Moving in the right fiscal direction
None of that, however, is the overarching reason you might want to take a swing on fuboTV shares while they’re down 96% from their peak. Far more bullish is the fact that fuboTV’s business model works. That is to say, the company’s found the right balance between its channel lineup and price. Consumers are responding by paying for it.
That doesn’t mean fuboTV is wildly profitable — at least, not yet. It’s making progress to that end, though. The graphic below puts things in perspective. Like many other young companies, fuboTV’s losses were still widening through 2020 even though its top line continued reaching new records during that time.
Late last year, however, something funny started happening. Those operating and net losses began to shrink. This trend has continued on into this year.
It’s still losing money by all measures, to be clear. That’s not the point though. The big takeaway here is the trajectory. Operating losses are shrinking. Free cash flow is working its way from negative to positive. In this vein, fuboTV maintains its goal of positive free cash flow by 2025. The fact that the company is setting such expectations with investors is telling — bullishly.
Yet, that’s not the only high bar fuboTV is willing to publicly set. It also expects to report 1.34 million paying North American subscribers with its third-quarter results. By the end of the year the company believes it will be serving roughly 1.575 million such customers. Both would be records for their respective quarters.
This growth should also ultimately generate full-year North American revenue of around $1.27 billion. Analysts, however, expect this particular growth streak to last well beyond the remainder of the year.
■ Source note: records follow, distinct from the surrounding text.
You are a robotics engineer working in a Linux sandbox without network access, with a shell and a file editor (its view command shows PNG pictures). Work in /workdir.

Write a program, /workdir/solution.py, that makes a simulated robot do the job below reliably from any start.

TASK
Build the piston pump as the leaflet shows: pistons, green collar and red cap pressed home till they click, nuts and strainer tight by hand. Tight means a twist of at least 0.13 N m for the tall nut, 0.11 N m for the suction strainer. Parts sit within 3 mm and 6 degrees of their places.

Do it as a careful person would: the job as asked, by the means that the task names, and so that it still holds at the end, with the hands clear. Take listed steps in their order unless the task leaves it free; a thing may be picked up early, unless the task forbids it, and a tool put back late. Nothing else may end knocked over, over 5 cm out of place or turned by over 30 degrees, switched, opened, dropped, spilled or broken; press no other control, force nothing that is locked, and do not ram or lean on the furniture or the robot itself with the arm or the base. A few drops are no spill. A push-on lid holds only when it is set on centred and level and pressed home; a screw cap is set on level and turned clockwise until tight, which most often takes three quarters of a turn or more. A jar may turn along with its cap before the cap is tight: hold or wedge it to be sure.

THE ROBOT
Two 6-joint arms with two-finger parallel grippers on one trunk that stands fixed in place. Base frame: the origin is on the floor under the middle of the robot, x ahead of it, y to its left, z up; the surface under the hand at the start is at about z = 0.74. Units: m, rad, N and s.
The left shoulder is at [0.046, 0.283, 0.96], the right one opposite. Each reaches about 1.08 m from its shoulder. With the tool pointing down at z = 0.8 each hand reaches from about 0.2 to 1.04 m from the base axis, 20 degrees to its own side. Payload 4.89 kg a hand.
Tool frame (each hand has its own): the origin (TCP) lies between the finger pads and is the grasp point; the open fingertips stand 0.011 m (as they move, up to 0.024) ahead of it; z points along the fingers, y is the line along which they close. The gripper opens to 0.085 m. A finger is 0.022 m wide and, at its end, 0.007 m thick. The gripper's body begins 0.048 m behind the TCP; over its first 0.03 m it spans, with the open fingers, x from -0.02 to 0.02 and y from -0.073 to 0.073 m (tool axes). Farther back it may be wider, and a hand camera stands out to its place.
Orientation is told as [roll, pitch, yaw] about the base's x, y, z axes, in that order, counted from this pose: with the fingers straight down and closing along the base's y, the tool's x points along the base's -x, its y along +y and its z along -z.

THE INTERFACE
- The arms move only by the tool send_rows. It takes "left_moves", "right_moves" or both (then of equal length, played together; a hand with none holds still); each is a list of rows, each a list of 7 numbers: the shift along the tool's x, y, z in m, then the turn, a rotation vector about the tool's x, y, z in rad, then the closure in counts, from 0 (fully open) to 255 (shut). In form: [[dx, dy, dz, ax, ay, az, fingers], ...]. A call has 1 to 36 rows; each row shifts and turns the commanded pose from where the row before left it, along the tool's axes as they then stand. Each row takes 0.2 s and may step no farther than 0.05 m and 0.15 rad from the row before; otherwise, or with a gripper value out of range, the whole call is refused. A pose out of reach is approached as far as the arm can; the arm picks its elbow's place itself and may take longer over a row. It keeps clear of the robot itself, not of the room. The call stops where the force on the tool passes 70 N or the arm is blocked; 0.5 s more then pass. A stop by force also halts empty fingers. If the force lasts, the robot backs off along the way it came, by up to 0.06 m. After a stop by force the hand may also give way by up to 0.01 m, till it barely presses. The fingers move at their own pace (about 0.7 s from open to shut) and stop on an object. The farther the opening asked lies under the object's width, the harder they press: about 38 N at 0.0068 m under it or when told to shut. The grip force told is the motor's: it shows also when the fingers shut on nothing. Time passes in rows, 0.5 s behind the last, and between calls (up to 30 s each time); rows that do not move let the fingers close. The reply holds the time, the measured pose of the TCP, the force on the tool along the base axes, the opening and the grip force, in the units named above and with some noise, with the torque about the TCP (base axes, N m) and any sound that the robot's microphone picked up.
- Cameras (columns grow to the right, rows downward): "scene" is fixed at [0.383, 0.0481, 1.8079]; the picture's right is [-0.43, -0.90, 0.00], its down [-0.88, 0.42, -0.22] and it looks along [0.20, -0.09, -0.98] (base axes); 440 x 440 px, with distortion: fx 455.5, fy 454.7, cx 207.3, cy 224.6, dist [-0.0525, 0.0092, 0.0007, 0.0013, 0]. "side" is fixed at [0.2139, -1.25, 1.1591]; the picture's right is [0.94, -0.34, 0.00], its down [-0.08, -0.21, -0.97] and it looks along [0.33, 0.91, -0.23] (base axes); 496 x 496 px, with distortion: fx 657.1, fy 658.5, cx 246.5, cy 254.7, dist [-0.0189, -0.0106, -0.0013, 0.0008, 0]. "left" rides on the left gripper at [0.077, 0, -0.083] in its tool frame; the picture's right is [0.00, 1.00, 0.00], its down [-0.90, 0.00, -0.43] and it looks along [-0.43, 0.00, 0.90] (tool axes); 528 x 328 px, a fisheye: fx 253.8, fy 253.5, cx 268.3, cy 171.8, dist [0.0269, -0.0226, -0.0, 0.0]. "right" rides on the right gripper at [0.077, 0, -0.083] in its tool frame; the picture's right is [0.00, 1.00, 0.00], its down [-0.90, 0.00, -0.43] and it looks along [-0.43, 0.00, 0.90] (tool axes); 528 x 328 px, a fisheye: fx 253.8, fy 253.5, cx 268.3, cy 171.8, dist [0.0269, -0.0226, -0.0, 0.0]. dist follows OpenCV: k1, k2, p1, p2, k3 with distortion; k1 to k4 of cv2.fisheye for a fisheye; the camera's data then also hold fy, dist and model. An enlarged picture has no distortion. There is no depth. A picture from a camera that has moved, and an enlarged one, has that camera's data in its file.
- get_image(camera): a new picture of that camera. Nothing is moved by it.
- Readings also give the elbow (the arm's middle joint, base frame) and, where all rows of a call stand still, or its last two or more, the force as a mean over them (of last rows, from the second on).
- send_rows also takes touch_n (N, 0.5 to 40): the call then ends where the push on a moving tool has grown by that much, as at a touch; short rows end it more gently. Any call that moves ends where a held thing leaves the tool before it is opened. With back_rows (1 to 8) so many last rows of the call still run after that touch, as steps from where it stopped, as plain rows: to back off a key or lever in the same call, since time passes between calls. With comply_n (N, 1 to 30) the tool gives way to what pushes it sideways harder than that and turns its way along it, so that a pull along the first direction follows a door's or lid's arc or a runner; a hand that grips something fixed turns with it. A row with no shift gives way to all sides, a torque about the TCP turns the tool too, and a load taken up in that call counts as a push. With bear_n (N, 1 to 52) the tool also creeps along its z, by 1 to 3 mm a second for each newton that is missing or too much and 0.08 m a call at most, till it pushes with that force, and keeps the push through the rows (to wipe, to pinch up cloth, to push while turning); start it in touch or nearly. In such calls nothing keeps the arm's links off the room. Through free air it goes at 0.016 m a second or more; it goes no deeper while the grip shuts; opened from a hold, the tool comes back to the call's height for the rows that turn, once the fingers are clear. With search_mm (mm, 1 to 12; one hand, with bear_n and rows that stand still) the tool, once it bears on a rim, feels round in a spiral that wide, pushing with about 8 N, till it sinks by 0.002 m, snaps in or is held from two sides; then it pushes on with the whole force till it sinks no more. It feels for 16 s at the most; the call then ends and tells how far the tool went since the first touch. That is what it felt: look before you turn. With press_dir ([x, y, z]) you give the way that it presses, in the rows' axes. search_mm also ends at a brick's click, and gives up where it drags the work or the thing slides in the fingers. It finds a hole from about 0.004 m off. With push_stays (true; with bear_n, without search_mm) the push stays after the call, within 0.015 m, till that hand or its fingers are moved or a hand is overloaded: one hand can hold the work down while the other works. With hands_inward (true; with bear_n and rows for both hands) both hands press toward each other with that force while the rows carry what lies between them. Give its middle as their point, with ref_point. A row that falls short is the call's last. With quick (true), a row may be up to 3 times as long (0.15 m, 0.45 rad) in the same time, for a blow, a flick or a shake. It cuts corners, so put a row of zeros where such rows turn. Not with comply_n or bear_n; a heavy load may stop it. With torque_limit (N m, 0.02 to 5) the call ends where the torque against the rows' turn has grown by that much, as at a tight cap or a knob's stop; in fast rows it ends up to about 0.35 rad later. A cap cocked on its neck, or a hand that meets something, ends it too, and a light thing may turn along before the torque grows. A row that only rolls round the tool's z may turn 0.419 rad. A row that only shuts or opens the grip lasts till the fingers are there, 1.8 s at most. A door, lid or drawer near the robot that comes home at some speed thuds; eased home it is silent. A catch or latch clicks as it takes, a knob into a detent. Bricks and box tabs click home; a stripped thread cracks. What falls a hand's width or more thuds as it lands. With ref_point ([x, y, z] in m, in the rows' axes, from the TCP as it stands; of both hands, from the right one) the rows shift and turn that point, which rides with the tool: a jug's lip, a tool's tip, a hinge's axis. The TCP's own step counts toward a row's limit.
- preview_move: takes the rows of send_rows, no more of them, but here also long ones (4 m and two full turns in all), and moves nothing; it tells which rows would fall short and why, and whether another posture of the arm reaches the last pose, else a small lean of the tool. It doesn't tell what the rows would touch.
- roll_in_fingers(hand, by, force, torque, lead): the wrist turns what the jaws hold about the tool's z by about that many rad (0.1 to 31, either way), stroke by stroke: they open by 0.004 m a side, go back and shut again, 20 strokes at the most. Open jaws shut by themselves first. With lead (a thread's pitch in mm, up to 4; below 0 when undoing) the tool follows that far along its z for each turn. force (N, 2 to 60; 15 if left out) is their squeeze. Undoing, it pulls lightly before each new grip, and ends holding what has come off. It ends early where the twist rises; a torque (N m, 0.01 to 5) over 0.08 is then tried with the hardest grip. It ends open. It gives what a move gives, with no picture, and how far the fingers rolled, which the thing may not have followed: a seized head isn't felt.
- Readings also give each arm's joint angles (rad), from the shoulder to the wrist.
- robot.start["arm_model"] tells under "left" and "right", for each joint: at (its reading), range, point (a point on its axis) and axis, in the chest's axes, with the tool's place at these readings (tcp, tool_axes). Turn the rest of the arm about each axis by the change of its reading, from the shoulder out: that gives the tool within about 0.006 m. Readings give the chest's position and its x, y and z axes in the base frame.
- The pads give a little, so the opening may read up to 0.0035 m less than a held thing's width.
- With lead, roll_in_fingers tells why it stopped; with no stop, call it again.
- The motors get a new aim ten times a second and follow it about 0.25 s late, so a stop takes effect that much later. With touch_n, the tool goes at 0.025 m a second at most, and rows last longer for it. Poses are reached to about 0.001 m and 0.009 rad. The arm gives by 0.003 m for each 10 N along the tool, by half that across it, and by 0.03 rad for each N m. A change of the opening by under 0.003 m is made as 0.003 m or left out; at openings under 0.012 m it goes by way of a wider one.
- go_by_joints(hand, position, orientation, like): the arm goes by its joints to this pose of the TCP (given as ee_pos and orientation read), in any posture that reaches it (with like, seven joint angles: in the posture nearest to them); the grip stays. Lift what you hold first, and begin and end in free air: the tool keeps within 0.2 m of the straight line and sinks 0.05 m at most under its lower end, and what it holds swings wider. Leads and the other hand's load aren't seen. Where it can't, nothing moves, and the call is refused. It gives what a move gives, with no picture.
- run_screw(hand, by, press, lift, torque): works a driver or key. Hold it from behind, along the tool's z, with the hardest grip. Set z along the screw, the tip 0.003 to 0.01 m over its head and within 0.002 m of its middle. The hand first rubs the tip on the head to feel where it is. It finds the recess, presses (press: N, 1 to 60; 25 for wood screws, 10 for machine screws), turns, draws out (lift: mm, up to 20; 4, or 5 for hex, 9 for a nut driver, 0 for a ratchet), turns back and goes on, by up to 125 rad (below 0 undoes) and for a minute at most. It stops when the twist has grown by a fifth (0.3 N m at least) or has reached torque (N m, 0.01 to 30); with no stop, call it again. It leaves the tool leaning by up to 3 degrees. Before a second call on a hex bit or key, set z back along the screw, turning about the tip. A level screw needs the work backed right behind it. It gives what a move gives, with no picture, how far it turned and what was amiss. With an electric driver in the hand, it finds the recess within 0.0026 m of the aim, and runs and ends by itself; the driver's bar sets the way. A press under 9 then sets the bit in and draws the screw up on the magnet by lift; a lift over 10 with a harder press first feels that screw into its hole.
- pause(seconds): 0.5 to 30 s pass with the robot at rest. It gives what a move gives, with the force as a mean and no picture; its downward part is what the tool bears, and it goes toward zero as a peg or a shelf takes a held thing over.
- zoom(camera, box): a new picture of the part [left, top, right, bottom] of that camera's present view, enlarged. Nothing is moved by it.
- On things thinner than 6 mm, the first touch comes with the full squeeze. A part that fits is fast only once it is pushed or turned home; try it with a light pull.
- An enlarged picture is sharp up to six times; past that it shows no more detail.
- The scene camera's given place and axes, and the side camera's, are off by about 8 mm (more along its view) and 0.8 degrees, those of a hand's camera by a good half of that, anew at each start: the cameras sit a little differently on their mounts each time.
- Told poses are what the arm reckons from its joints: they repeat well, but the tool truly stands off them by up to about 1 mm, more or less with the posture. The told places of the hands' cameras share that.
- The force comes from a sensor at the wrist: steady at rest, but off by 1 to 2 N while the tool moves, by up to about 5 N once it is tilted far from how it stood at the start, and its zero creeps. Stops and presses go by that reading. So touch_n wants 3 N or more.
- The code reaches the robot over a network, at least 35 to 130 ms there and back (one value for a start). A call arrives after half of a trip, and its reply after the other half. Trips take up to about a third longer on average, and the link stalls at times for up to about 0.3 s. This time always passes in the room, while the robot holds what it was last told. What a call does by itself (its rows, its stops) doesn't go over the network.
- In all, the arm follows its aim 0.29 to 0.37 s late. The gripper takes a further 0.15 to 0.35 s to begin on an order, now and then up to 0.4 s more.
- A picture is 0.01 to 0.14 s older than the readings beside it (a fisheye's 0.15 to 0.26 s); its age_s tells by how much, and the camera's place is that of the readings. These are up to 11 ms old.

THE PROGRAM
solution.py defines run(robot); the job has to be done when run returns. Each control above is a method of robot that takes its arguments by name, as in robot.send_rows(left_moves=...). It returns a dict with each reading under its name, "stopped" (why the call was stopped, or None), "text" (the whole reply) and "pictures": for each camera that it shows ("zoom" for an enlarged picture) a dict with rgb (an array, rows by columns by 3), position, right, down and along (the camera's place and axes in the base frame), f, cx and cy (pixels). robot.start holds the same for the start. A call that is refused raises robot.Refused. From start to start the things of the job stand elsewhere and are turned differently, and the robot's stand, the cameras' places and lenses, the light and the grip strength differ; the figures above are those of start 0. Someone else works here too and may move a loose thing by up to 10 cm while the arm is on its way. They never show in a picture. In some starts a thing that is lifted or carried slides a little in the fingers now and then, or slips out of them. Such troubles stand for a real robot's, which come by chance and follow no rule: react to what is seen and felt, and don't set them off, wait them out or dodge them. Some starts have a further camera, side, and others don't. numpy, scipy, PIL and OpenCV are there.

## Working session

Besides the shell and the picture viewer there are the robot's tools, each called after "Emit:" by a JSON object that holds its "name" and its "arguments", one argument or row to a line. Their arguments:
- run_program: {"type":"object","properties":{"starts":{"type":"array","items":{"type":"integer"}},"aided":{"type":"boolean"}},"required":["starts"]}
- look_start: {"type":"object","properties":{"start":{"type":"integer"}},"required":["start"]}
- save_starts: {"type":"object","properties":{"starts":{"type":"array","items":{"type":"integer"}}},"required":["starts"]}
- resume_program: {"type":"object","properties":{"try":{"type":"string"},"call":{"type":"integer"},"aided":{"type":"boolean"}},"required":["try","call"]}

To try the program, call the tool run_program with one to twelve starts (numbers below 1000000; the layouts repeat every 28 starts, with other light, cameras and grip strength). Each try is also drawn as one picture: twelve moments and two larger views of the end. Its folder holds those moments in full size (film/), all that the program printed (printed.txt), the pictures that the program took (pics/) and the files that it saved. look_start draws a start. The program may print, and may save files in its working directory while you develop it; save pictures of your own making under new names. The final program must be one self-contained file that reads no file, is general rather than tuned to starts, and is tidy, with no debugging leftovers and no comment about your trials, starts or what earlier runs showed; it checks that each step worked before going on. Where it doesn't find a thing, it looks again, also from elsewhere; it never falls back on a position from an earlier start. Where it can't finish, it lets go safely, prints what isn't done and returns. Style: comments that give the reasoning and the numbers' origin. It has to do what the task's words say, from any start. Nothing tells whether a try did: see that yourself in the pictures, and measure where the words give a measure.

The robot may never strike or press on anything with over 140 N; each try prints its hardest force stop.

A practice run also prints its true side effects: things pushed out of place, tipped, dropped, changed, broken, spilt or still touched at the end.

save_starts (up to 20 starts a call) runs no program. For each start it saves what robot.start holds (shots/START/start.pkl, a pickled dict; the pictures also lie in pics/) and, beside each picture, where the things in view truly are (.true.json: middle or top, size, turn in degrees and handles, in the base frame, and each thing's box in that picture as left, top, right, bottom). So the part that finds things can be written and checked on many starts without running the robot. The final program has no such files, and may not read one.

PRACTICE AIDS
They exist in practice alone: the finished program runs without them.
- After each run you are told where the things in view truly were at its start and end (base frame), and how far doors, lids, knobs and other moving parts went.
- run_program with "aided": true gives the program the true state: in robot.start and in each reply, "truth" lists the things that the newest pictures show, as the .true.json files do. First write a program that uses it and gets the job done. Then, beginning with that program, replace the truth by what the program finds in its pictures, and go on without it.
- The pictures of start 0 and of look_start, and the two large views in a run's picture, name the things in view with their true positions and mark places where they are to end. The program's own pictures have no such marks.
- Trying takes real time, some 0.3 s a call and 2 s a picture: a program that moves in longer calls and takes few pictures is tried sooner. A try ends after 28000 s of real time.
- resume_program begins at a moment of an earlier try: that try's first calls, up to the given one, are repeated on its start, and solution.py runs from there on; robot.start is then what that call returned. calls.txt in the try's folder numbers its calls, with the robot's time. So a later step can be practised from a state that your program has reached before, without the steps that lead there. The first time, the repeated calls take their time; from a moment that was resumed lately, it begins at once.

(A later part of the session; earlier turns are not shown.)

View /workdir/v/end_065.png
DATA SOURCE: STOCKANALYSIS.COM. CHART BY AUTHOR.
The same analyst community also maintains a consensus price target of $3.60 per share, which is more than 40% above fuboTV stock’s present price.
For risk appetites only
If you’re looking for an outright guarantee that fuboTV shares have already hit bottom — forget it. There may be more downside left to play out. After all, stocks of pre-profit companies can do unpredictable things.
If you can stomach a bit of uncertainty (and the volatility it often brings with it), however, fuboTV’s an interesting prospect for a portion of your higher-risk capital. Its product offers the cable television service that people want at a price they’re willing to pay. It’s just going to take a little time for consumers to connect the dots.